С ним я познакомился случайно. Мы летели из Москвы в Ереван, и наши места оказались рядом. Ему было лет шестьдесят; в двенадцать он бежал из деревни в провинции Эрзерум и чудом добрался до Эчмиадзина. Мы побеседовали о том и о сем, и он, уже не помню по какому поводу, рассказал:
«…В тот день во многих наших домах пекли хлеб, дымили ердики[21]
. И вдруг улицы заполнили турецкие войска. Командир, по-ихнему бинбаши, приказал: «Погасить все очаги, чтобы нигде не дымило». Через несколько часов, когда нас гнали вверх по склону, деревня напоминала кладбище, дым из ердиков не вился. Село наше виднелось еще долго, мы удалялись, а оно словно шло с нами. Уже стемнело, когда добрались до вершины, а внизу лежало страшное даже днем ущелье. «Переночуем, — сказал своим бинбаши, видно, его пробирал страх, — утром погоним их дальше». Мы все, стар и млад, легли, прижавшись друг к другу, наверное, уснули. Помню, проснулся от турецкой ругани. Было уже утро, но что случилось? Бинбаши злобно орал: «Гяуры, сыны шайтана, уничтожу, всех вырежу!» Лицо бешеное, страшное. Вдали виднелось наше село, но вот чудеса: из всех ердиков курился дым, как будто пекли хлеб, как вчера утром. Старухи, преклонив колена, молились, потому что только бог мог сотворить подобное чудо. Но кто же на самом деле сделал это? Неужели Маран, полоумная старуха, которую бинбаши не стал убивать, а оставил в селе, чтобы она окончательно свихнулась, глядя на трупы своих родных? Неужели она? Кто же еще? Бинбаши с несколькими аскерами вернулись в село, остальные набросились на нас. Воспользовавшись суматохой, я удрал без оглядки, не разбирая дороги. С противоположного холма я снова, в последний раз, увидел село — из всех ердиков вился дым… И до сих пор не знаю, Маран ли разожгла очаги или кто другой, но какое это. имеет значение».Что мне добавить к этой истории и зачем?
35
«…И снизошел свет на его могилу».
Кажется, так сказано в Евангелии о могиле Христа, Он не Христос, но на его могиле давно уже свет, более десяти лет.
Он был простой сельский врач.
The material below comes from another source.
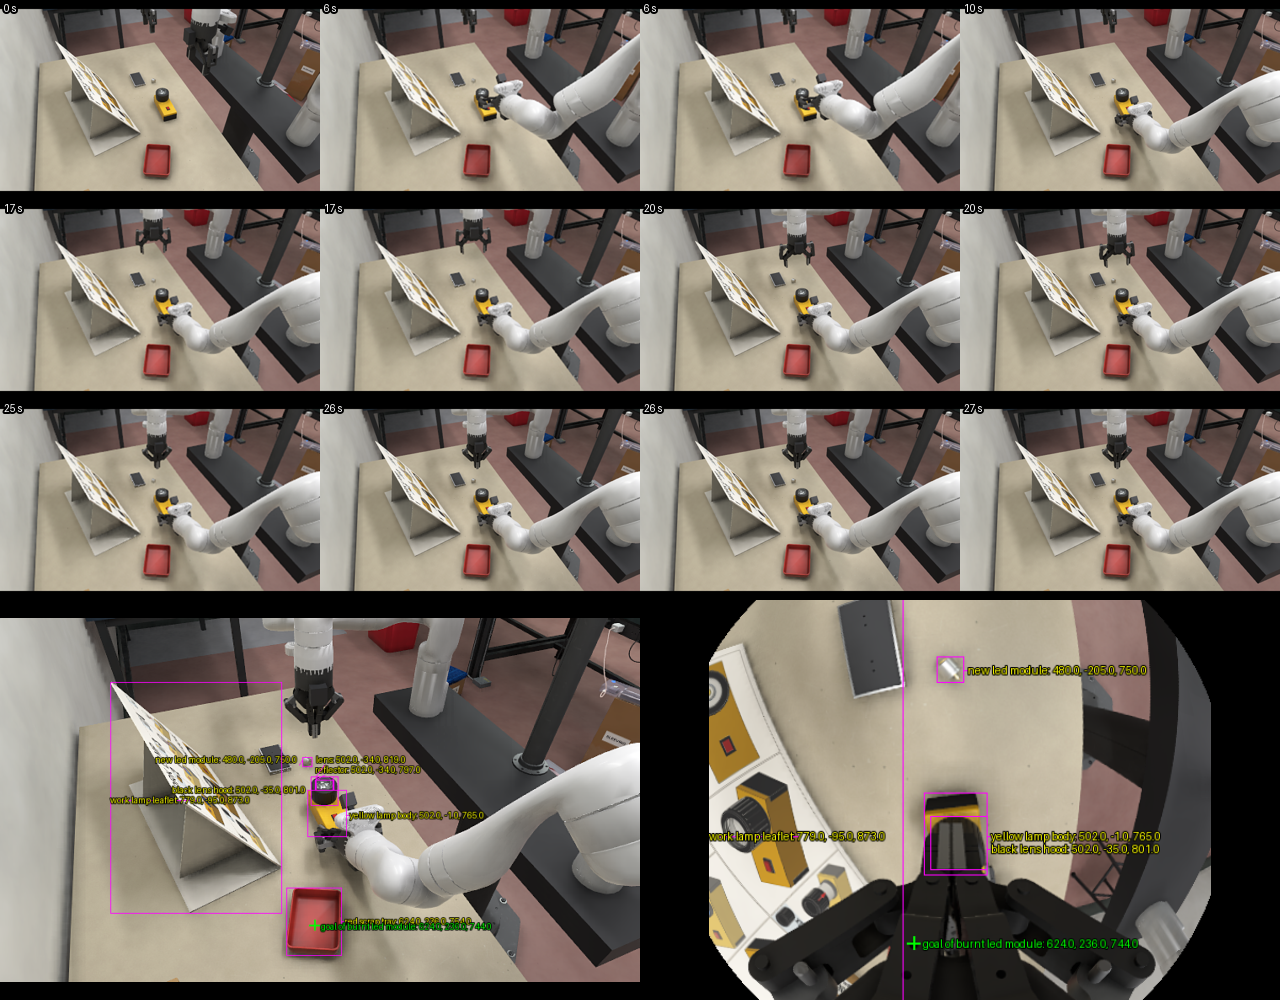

Были, наверное, на его совести и ошибочные диагнозы, и смерти, но об этом никто не вспоминает. Не потому, что прошло много лет со дня его смерти. Не вспоминали и раньше. К нему в деревню я ездил в 1956 году, через несколько месяцев после его смерти, когда еще не научились говорить о нем в прошедшем времени. Я много расспрашивал об этом человеке и вернулся в Ереван с переполненным сердцем и исписанным блокнотом. Вчера я опять полистал свой блокнот, пытаясь найти хотя бы оттенок укора в его адрес. В 1958 году я и другие написали о нем, и врач Николай Насибян сразу стал известен в Армении. Группа молодых скульпторов вылепила его бюст, установленный сейчас в его родном селе, во дворе больницы, носящей его имя. О нем слагают стихи, собираются снять фильм.
Почему я снова возвращаюсь к его жизни и смерти?